A depiction of space travel by wormhole. Photo by Les Bossinas/NASA
WASHINGTON, Nov. 25 (UPI) -- In director Christopher Nolan's new film "Interstellar," actor Matthew McConaughey's character Cooper leads a crew of astronauts into deep space on a mission to save humanity. They travel by way of wormhole, a technique that has become of trope of intergalactic science fiction. Now, the expert who oversaw the film's scientific bonafides suggests traversable wormholes are unlikely to ever be a reality.
"The jury is not in, so we just don't know," astrophysicist Kip Thorne, a researcher at the California Institute of Technology, told Space.com in a recent interview. "But there are very strong indications that wormholes that a human could travel through are forbidden by the laws of physics. That's sad, that's unfortunate, but that's the direction in which things are pointing."
Wormholes -- a component of Einstein's theory of relativity -- are interstellar tunnels that connect to disparate points on the space-time continuum. Traveling through one would be like taking a massive shortcut that bypasses vast cosmic distances.
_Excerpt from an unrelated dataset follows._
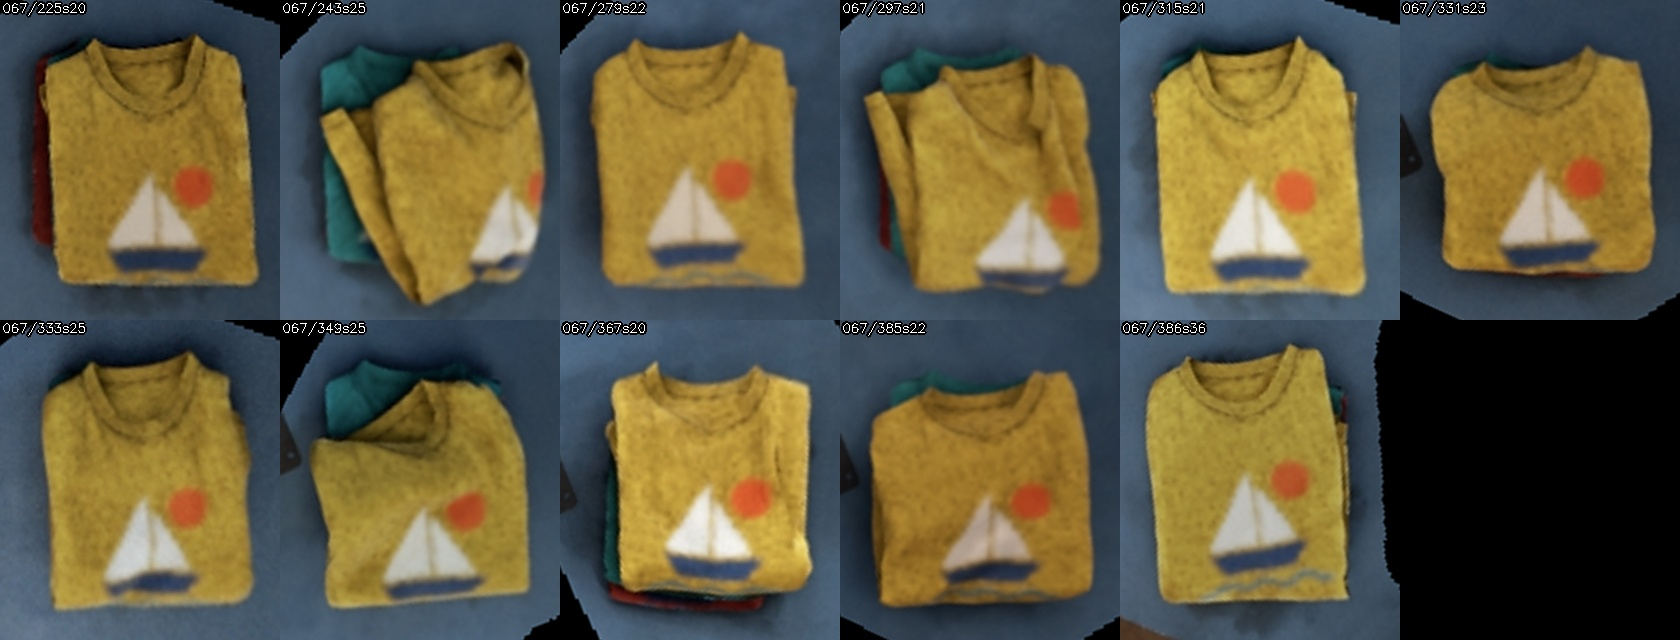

Scientists don't have observational evidence of wormholes; they're purely theoretical. But even if they do exist, Thorne says traveling through one is probably impossible. The reason: There's no way to keep them stable and open.
"Wormholes -- if you don't have something threading through them to hold them open -- the walls will basically collapse so fast that nothing can go through them," Thorne explained.
Although previous quantum physics experiments show it's possible to generate the kind of negative energy that could theoretically open a wormhole, Thorne says: "We have very strong, but not firm, indications that you can never get enough negative energy that repels and keeps the wormhole's walls open; you can never get enough to do that."
Ironically, it was the 1997 film "Contact" that first introduced the concept of space travel by wormhole, and ultimately inspired scientists like Thorne and others to take a more serious look at the scientific hypotheticals. That movie, which was inspired by Carl Sagan's 1985 book by the same name, also starred McConaughey.
A few scientists have been critical of the film's foundation in quantum physics and America's most famous science communicator, Neil deGrasse Tyson, recently weighed in with his explanation of what the movie got right and wrong.
But Thorne told The Daily Beast the criticism doesn't bother him much. "I have thick skin -- I've been around the block a few times," he said.
Thick-skinned and honest -- he willingly admitted that "the science had to be compromised in order to make a great movie."